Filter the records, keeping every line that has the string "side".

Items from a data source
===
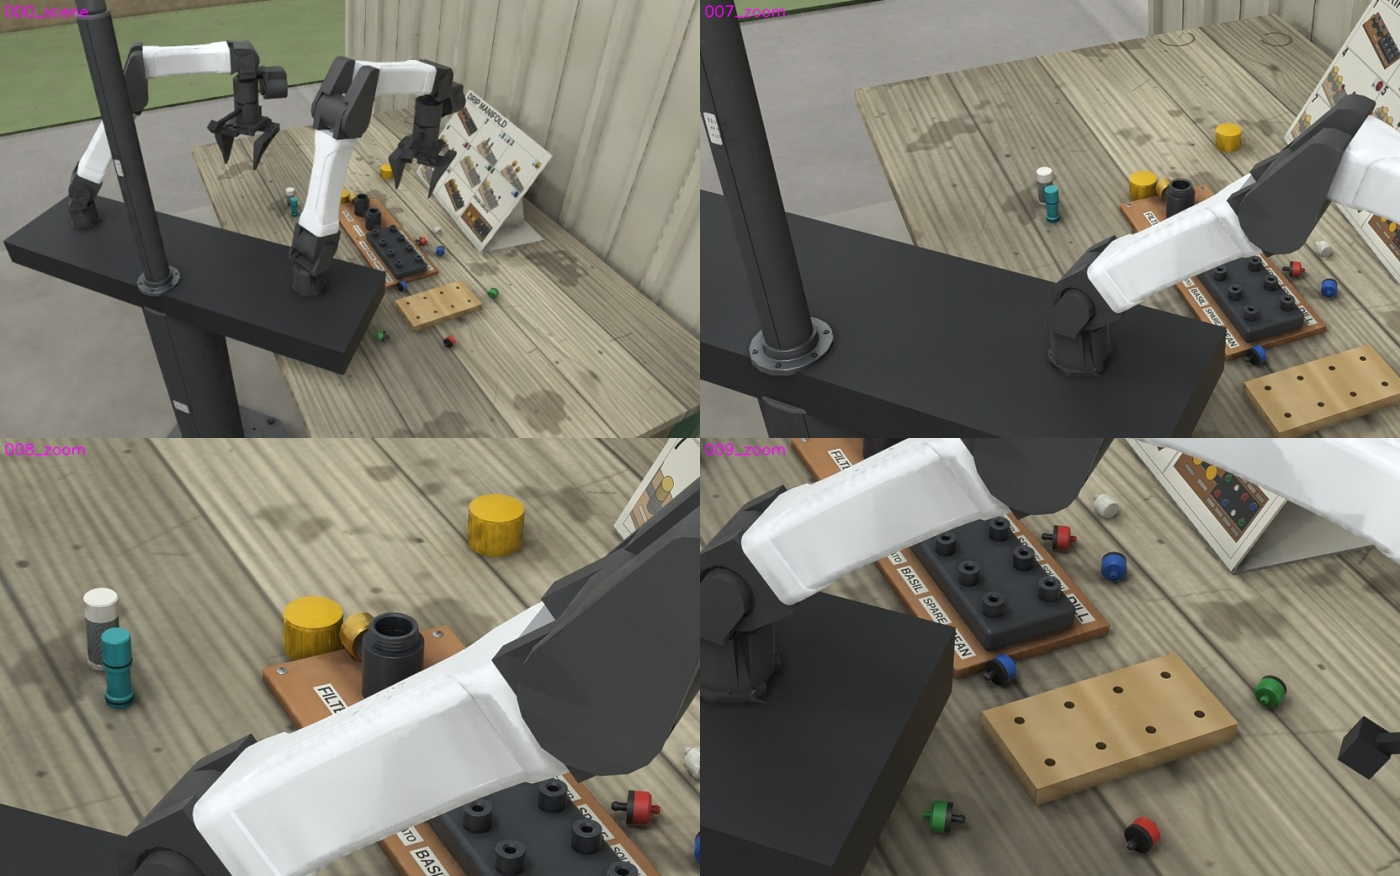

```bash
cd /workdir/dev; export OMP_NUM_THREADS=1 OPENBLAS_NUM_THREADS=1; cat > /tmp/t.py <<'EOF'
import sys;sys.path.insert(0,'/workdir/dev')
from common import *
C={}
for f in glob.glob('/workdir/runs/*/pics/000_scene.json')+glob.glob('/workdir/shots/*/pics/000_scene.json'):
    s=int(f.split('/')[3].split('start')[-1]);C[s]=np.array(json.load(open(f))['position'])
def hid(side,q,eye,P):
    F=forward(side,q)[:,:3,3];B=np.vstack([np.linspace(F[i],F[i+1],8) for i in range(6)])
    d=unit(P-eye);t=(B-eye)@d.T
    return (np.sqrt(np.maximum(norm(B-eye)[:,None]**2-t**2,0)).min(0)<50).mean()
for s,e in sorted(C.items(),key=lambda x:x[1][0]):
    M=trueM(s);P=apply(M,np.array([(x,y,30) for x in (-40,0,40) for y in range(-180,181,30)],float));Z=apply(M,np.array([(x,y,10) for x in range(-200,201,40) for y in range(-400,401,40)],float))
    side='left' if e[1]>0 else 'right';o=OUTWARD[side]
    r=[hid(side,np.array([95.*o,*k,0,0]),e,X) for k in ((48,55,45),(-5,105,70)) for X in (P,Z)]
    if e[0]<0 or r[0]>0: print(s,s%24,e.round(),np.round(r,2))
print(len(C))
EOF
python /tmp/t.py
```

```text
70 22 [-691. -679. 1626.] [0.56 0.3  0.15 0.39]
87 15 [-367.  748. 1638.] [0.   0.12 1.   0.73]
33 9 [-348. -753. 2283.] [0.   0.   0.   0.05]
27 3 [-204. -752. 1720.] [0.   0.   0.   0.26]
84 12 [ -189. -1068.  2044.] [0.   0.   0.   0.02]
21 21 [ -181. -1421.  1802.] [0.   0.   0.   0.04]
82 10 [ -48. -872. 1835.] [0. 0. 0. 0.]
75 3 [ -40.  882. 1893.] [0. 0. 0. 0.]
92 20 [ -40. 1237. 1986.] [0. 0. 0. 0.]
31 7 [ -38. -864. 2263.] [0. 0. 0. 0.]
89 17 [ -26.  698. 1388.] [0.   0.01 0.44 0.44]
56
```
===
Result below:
def hid(side,q,eye,P):
    F=forward(side,q)[:,:3,3];B=np.vstack([np.linspace(F[i],F[i+1],8) for i in range(6)])
    side='left' if e[1]>0 else 'right';o=OUTWARD[side]
    r=[hid(side,np.array([95.*o,*k,0,0]),e,X) for k in ((48,55,45),(-5,105,70)) for X in (P,Z)]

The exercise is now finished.